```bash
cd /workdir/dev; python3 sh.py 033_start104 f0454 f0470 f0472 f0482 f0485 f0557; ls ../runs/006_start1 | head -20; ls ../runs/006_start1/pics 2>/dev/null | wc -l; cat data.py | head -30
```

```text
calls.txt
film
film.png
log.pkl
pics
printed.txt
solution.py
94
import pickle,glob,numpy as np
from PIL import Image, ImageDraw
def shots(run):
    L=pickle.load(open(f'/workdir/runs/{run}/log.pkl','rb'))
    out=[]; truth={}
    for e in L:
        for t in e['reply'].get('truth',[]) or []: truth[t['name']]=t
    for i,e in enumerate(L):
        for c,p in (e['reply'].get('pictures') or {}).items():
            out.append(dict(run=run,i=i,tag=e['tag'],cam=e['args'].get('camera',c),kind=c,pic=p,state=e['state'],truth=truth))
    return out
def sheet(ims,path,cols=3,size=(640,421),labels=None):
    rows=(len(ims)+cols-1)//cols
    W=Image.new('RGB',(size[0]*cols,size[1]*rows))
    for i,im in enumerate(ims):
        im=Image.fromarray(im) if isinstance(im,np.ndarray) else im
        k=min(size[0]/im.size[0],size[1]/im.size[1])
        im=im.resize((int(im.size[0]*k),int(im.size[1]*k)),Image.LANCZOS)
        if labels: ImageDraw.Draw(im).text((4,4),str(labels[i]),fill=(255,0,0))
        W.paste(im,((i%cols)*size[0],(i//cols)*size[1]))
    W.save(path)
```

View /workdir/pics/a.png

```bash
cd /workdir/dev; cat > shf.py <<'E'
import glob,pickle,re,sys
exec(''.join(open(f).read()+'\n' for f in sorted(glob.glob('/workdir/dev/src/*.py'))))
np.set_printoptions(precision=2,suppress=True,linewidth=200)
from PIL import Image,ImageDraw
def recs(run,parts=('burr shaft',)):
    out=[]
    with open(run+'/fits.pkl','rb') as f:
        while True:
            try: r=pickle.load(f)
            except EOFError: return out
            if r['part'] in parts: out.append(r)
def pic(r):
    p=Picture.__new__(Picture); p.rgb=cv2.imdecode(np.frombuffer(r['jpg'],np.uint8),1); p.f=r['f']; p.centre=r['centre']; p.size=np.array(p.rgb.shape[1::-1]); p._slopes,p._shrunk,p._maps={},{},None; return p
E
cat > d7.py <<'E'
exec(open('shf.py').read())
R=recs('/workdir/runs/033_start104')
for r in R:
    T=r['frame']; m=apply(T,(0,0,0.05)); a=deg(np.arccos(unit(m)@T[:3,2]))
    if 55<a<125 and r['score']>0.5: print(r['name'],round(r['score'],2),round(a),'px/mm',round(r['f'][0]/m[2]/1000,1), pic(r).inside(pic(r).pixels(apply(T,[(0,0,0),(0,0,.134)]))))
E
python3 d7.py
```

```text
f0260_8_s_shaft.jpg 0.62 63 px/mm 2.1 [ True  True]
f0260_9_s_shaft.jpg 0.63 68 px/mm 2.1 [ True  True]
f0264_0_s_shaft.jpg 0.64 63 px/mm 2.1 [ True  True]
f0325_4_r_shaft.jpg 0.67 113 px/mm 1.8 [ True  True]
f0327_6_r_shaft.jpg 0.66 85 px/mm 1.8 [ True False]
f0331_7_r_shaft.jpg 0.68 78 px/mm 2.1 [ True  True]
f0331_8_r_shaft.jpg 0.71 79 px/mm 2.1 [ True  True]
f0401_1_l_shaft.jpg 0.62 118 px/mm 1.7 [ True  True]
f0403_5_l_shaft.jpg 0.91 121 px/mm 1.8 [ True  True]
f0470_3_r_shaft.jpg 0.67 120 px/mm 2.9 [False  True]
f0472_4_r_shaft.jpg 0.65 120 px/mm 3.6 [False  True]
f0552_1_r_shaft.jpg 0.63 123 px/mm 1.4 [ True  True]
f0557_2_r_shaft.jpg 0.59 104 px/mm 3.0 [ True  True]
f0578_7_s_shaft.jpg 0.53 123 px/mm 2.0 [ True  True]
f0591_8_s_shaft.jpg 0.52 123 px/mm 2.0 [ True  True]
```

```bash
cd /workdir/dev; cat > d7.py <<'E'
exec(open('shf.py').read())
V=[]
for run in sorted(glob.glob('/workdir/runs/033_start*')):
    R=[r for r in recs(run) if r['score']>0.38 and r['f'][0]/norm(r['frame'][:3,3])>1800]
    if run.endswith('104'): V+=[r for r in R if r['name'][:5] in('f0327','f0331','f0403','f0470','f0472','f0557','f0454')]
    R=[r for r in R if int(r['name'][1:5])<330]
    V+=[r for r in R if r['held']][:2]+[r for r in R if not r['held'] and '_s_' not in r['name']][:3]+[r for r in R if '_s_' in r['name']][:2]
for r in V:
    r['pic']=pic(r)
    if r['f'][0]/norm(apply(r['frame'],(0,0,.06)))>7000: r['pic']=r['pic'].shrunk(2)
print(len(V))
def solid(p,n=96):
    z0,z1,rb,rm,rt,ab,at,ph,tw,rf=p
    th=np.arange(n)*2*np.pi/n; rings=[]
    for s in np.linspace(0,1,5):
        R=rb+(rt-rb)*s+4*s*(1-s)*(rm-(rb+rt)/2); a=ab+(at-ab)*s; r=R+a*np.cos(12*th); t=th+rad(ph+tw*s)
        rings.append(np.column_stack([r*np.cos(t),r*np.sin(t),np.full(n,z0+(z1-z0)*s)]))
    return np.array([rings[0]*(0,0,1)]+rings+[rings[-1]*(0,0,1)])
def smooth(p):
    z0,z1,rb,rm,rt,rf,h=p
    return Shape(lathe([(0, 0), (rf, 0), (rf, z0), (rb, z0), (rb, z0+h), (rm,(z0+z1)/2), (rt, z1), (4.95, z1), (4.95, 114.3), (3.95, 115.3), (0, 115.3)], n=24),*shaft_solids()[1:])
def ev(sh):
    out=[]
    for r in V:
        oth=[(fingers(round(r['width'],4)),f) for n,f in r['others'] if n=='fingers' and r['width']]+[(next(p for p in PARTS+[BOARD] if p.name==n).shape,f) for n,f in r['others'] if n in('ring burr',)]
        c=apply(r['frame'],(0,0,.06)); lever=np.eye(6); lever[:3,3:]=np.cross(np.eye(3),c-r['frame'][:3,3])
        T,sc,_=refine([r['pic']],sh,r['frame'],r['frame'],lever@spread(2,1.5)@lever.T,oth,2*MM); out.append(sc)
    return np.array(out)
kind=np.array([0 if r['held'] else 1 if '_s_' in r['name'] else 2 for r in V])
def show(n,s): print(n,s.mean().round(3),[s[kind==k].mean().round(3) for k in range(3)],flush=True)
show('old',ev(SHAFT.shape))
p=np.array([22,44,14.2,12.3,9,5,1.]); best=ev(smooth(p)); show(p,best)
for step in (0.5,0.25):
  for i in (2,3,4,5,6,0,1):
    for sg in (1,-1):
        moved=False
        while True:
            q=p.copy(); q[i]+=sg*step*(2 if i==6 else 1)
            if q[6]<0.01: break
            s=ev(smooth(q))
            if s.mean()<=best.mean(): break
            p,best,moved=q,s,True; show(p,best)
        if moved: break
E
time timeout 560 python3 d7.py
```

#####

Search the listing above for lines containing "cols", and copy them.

def sheet(ims,path,cols=3,size=(640,421),labels=None):
    rows=(len(ims)+cols-1)//cols
    W=Image.new('RGB',(size[0]*cols,size[1]*rows))
        W.paste(im,((i%cols)*size[0],(i//cols)*size[1]))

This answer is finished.